CLEVELAND — If you’ve been washing your hands a million times a day recently - and face it, who hasn’t? - you may have wondered why soap is so good at getting the job done, when it come to fighting off the COVID-19 coronavirus,.
Scientists, doctors, politicians, and the media have all been saying over the last few months that it’s incredibly important to wash with soap and water for at least 20 seconds, but many people only know that it cleans their hands, and not why.
The science behind soap is pretty straight forward, so let's break it down.
Soap is made of up molecules that have two sides. One side is drawn to water (called "hydrophilic" and one side absolutely hates water (called "hydrophobic").
When mixing soap and water, the molecules get to work by attacking different sections of whatever is being cleaned; the hydrophobic side runs away from the water and attacks oils and other non-H2O compounds such as fats, while the hydrophilic side clings to the water and helps to rinse away the oils and other unfavorable items. This is why soap and water combined do such a good job at cleaning your dishes.
In terms of washing your hands and protecting you from the coronavirus, the interactions are almost exactly the same.
COVID-19 has an outside layer that is made up of what is known as a "membrane of oily lipid molecules," which essentially protect the virus’s insides from being destroyed by water. This is where soap comes in.
The hydrophobic (water hating) side of the soap molecules attach to the outsides of the coronavirus and pull it apart. This exposes the water-soluble (meaning, able to be destroyed by water) insides of COVID-19 to water during a simple hand washing experience. If you're having a hard time picturing this (we get it, science is tough), think of it like a game of "he loves me, he loves me not," where you pull of flower petals until they're all gone, hoping you end on that "he loves me." Except here, the molecules are pulling off pieces of the outer layer of COVID-19 to expose the inside of the virus, which can be destroyed by water.

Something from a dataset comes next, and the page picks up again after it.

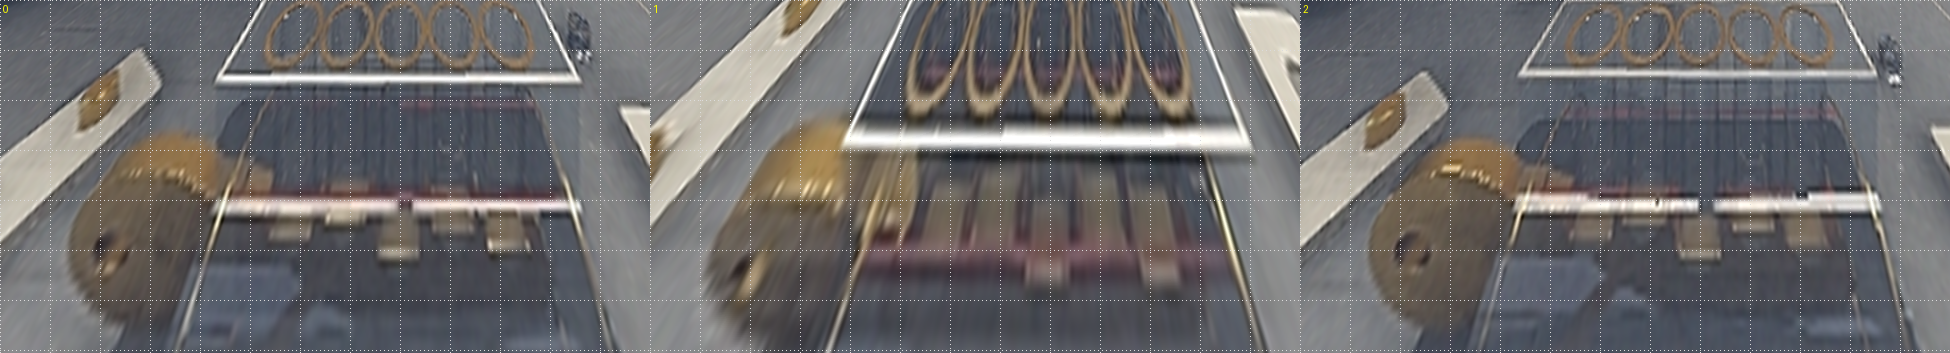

Eventually after enough time, the soap molecules attach and surround the inner workings of the virus (known as the micelle), and then water is able to wash what is left of the virus away.
Now to the final question: why does this take at least 20 seconds to work?
Simply put, your hand has a lot of cracks and crevices. Viruses thrive on being able to inhabit tiny spaces, which your hands have a lot of.
Washing for 20 seconds gives the soap and water molecules enough time to get into all of the places that you didn’t even know your hand had.
Hand sanitizer also works to kill the virus, thanks to alcohol and a process called denaturing, which kills germs and bacteria.
The key when using hand sanitizer is to make sure it contains at least 60% alcohol.